Among the imports of the Philippines from his country are soya cake, corn and other agriculture products. Argentina exports about 70 percent of soya cakes to the Philippines for animal feeds.
The expansive country in the South American continent excels in agriculture production, which comprises 54 percent of its exports. It is also the world’s fifth-largest wheat exporter. Other main agricultural produce includes soybeans, maize, barley, rice, flax seed, sugarcane, cotton, citrus fruits and grapes.
On the other hand, Buenos Aires buys from the Philippines manufactured goods, many automobile parts, gearboxes, vehicle-cabling systems and associated computer parts.
From January to September in 2017, Bosch estimates that total trade between the two countries is around $250 million to $270 million, “about the same figure last year , although the variety of products being traded is changing.”
He intimated that 2017’s exports were “not as good because of the high cost of production,” he intimated, although robust bilateral trade continues as the Philippines increases its import of corn, peanuts and also extracts from soya beans.
The exciting news is the resumption of beef imports, amounting initially to $2.5 million.
“We halted the exportation of beef worldwide but eventually revived it,” Bosch volunteered.
He said he is in close coordination with the Department of Agriculture to try to convince the country to adopt Argentina’s successful methods of raising cattle for milk, since it is a major producer of dairy by-products.
Contrasts in agriculture
OUR interview with Bosch coincided with the visit to Buenos Aires of Agriculture Secretary Emmanuel F. Piñol as well as his Trade and Industry counterpart Ramon M. Lopez.
“There’s a meeting going on regarding agriculture,” he claimed. “[It would be] a tough conversation, and we will wait for the results.”
He remembers that when he first arrived in the country, he was greeted with a verdant countryside and expected the Philippines to be a major agriculture producer, only to find out that farmers are usually dirt poor who labor behind animal power in tilling the fields.
“In Argentina, you relate agriculture with the activity of rich people. They farm extensive lands and drove fancy cars. Here, agriculture is seen as activity of poor people; you see guys behind their carabaos,” the Argentine ambassador noticed.
Despite this, Bosch sees a huge potential in agriculture. He envisions Argentina’s farming technique transferred to the Philippine setting and aided by the latest technologies. One area he is pushing to develop is local dairy production.
The envoy emphasized the importance of increasing milk production through commercial ventures. In this respect, he said any kind of help Argentina could extend in dairy production will be a positive development for the Philippines, “and of course, [coupled with] our bilateral trade.”
“If you are able to duplicate our capacity for dairy production, importation will decline. And with more value added, it would help our relations to become more significant.”

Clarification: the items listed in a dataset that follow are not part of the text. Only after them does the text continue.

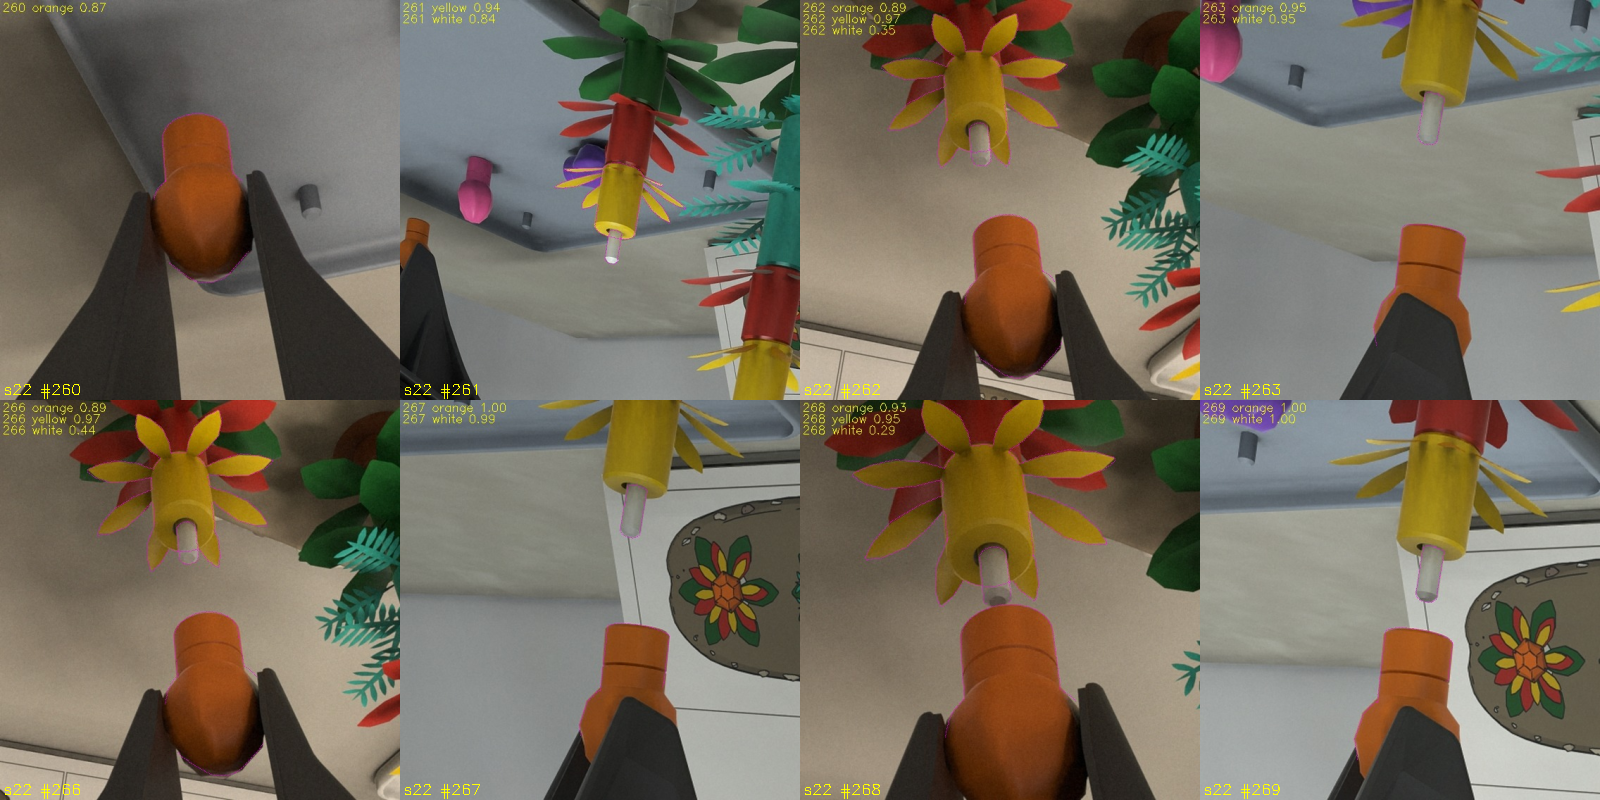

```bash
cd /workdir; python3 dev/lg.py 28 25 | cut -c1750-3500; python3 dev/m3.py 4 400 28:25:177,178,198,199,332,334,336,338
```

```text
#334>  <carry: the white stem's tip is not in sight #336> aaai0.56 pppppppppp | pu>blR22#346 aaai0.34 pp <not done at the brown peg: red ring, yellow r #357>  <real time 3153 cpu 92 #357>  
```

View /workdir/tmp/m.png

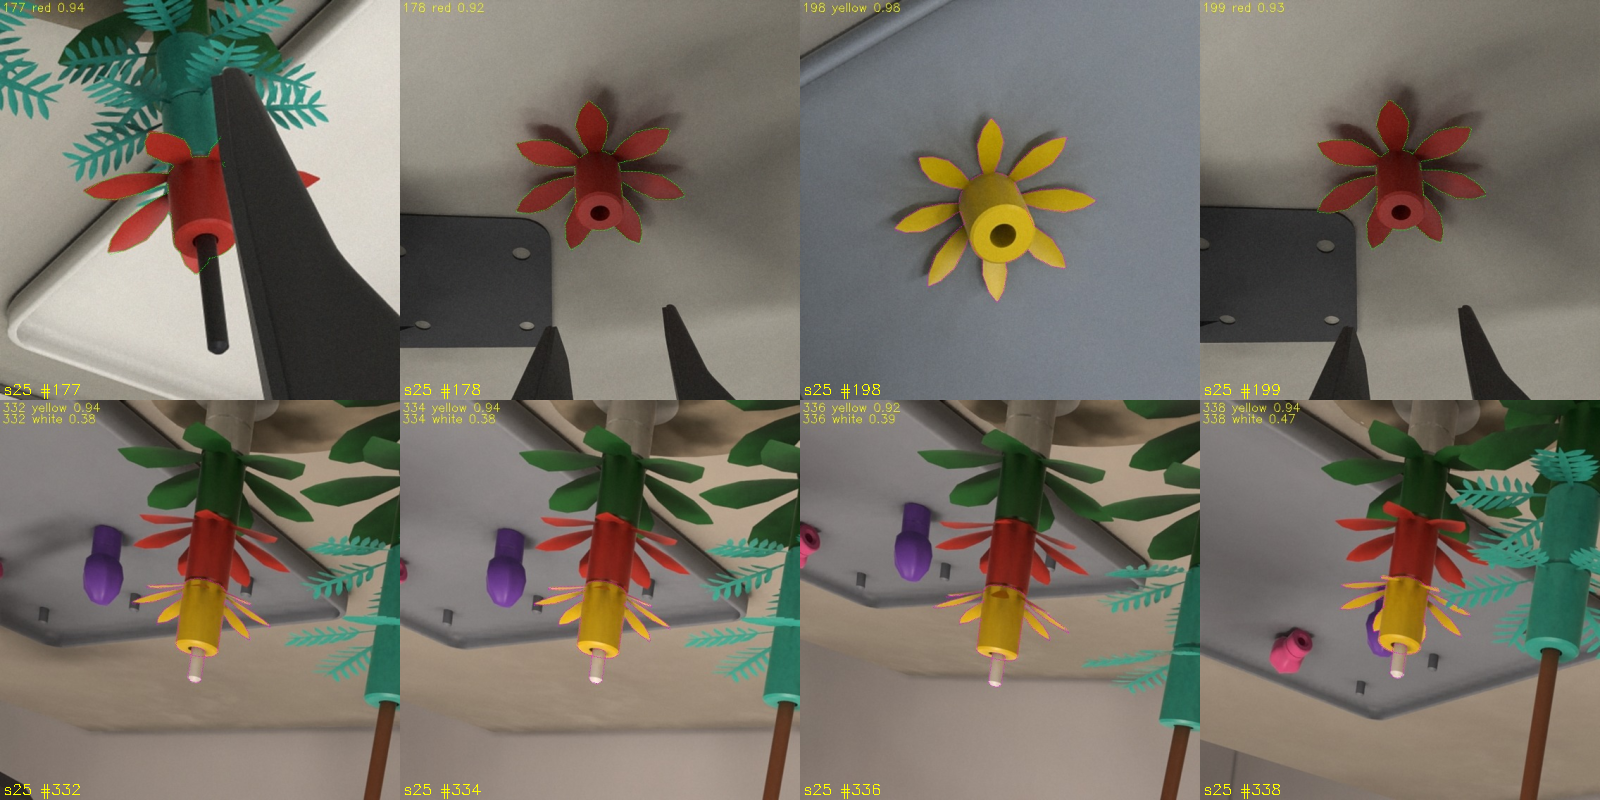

Straddling geographic separation
THE emissary said he wishes his embassy could do something more as he would love to transfer some knowledge of dairy husbandry. However, the distance between his country and the Philippines is a hindrance and to bring over some Argentine experts could be very costly.
“If you look at a map, we’re opposites of the antipode,” he explained, meaning both places are located exactly opposite sides of the globe.
Ambassador Bosch does not see the possibility of direct flights from the Ninoy Aquino International Airport (Naia) to Argentina as of now, even by current long-haul aircraft. He had gone back twice to his homeland since getting assigned here, and it took him 32 hours by plane.
From the Naia, he would fly to Doha or Dubai, then stop over in Rio de Janiero, Brazil. The next and final leg is the Pistarini International Airport, known in Argentina as Ezeiza, some 22 kilometers south-southwest of the Autonomous City of Buenos Aires. (The longest a modern Airbus 350-900ULR or ultra-long range could stay aloft is 20 hours.)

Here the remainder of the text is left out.